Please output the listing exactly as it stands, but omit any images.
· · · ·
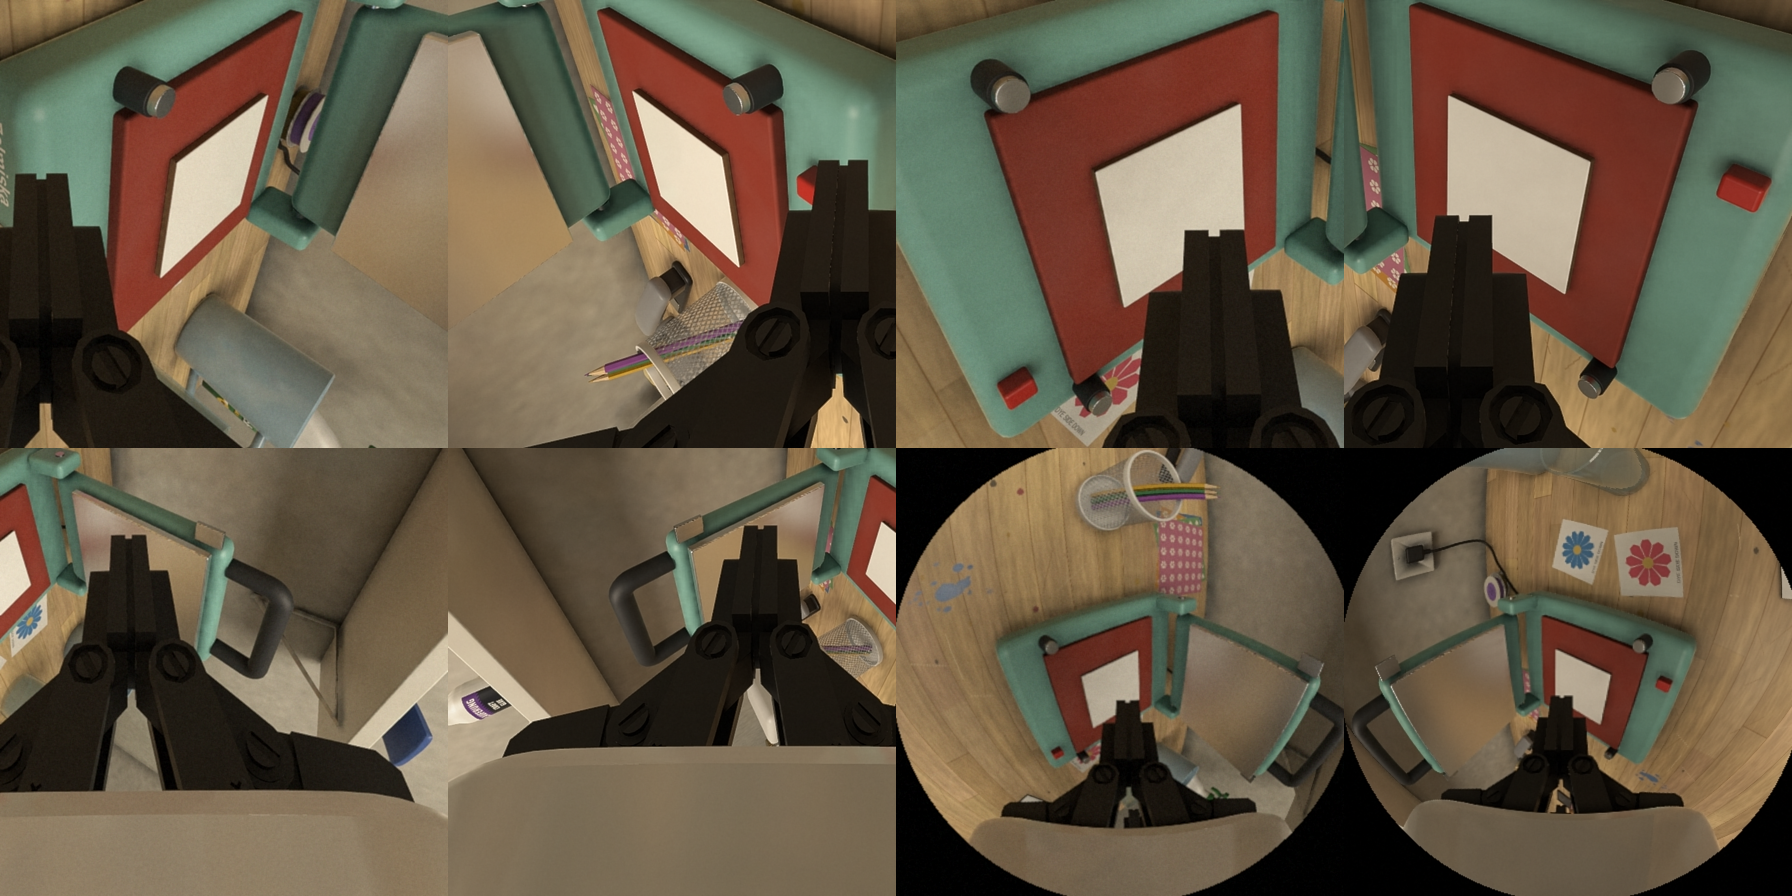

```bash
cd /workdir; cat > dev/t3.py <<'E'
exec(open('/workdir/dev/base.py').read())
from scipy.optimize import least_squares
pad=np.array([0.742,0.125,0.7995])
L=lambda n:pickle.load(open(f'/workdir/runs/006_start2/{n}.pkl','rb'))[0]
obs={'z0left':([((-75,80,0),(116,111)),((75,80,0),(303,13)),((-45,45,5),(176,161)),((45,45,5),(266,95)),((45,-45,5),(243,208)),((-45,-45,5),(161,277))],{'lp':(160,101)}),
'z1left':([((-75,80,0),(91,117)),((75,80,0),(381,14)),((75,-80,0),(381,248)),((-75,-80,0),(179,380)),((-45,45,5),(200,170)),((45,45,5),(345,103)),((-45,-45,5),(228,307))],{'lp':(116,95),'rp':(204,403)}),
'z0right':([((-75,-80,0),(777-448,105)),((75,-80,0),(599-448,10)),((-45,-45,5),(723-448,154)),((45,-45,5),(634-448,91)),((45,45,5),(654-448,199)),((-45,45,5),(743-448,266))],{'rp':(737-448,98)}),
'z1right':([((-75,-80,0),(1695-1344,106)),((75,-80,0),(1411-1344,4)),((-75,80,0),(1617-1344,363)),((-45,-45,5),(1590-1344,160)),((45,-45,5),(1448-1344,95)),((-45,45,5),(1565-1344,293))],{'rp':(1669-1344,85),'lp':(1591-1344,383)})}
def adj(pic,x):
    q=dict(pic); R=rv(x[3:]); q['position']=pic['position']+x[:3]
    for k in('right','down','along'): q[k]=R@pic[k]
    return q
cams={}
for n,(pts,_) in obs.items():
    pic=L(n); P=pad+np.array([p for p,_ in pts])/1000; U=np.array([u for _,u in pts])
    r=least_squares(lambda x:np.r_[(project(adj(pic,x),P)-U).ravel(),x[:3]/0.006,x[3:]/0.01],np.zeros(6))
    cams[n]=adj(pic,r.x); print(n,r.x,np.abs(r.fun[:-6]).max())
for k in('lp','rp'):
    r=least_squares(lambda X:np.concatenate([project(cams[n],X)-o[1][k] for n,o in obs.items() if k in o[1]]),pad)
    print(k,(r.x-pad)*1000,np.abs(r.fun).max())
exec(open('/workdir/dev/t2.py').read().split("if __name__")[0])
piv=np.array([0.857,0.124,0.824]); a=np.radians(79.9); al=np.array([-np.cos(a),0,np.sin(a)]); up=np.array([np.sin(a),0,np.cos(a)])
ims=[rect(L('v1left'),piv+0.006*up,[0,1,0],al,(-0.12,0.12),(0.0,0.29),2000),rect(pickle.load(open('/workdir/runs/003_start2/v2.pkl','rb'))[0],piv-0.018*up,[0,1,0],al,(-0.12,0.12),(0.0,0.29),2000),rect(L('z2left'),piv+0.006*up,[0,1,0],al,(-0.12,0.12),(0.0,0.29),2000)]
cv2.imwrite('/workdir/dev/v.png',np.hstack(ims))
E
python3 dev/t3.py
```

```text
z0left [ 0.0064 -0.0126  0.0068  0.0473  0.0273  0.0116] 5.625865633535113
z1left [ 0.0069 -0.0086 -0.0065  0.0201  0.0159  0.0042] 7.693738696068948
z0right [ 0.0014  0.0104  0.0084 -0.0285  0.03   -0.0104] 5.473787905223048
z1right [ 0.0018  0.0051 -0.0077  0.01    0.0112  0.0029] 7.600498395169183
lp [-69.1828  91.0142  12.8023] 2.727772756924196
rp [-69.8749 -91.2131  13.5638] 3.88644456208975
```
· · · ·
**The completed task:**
```bash
cd /workdir; cat > dev/t3.py <<'E'
exec(open('/workdir/dev/base.py').read())
from scipy.optimize import least_squares
pad=np.array([0.742,0.125,0.7995])
L=lambda n:pickle.load(open(f'/workdir/runs/006_start2/{n}.pkl','rb'))[0]
obs={'z0left':([((-75,80,0),(116,111)),((75,80,0),(303,13)),((-45,45,5),(176,161)),((45,45,5),(266,95)),((45,-45,5),(243,208)),((-45,-45,5),(161,277))],{'lp':(160,101)}),
'z1left':([((-75,80,0),(91,117)),((75,80,0),(381,14)),((75,-80,0),(381,248)),((-75,-80,0),(179,380)),((-45,45,5),(200,170)),((45,45,5),(345,103)),((-45,-45,5),(228,307))],{'lp':(116,95),'rp':(204,403)}),
'z0right':([((-75,-80,0),(777-448,105)),((75,-80,0),(599-448,10)),((-45,-45,5),(723-448,154)),((45,-45,5),(634-448,91)),((45,45,5),(654-448,199)),((-45,45,5),(743-448,266))],{'rp':(737-448,98)}),
'z1right':([((-75,-80,0),(1695-1344,106)),((75,-80,0),(1411-1344,4)),((-75,80,0),(1617-1344,363)),((-45,-45,5),(1590-1344,160)),((45,-45,5),(1448-1344,95)),((-45,45,5),(1565-1344,293))],{'rp':(1669-1344,85),'lp':(1591-1344,383)})}
def adj(pic,x):
    q=dict(pic); R=rv(x[3:]); q['position']=pic['position']+x[:3]
    for k in('right','down','along'): q[k]=R@pic[k]
    return q
cams={}
for n,(pts,_) in obs.items():
    pic=L(n); P=pad+np.array([p for p,_ in pts])/1000; U=np.array([u for _,u in pts])
    r=least_squares(lambda x:np.r_[(project(adj(pic,x),P)-U).ravel(),x[:3]/0.006,x[3:]/0.01],np.zeros(6))
    cams[n]=adj(pic,r.x); print(n,r.x,np.abs(r.fun[:-6]).max())
for k in('lp','rp'):
    r=least_squares(lambda X:np.concatenate([project(cams[n],X)-o[1][k] for n,o in obs.items() if k in o[1]]),pad)
    print(k,(r.x-pad)*1000,np.abs(r.fun).max())
exec(open('/workdir/dev/t2.py').read().split("if __name__")[0])
piv=np.array([0.857,0.124,0.824]); a=np.radians(79.9); al=np.array([-np.cos(a),0,np.sin(a)]); up=np.array([np.sin(a),0,np.cos(a)])
ims=[rect(L('v1left'),piv+0.006*up,[0,1,0],al,(-0.12,0.12),(0.0,0.29),2000),rect(pickle.load(open('/workdir/runs/003_start2/v2.pkl','rb'))[0],piv-0.018*up,[0,1,0],al,(-0.12,0.12),(0.0,0.29),2000),rect(L('z2left'),piv+0.006*up,[0,1,0],al,(-0.12,0.12),(0.0,0.29),2000)]
cv2.imwrite('/workdir/dev/v.png',np.hstack(ims))
E
python3 dev/t3.py
```

```text
z0left [ 0.0064 -0.0126  0.0068  0.0473  0.0273  0.0116] 5.625865633535113
z1left [ 0.0069 -0.0086 -0.0065  0.0201  0.0159  0.0042] 7.693738696068948
z0right [ 0.0014  0.0104  0.0084 -0.0285  0.03   -0.0104] 5.473787905223048
z1right [ 0.0018  0.0051 -0.0077  0.01    0.0112  0.0029] 7.600498395169183
lp [-69.1828  91.0142  12.8023] 2.727772756924196
rp [-69.8749 -91.2131  13.5638] 3.88644456208975
```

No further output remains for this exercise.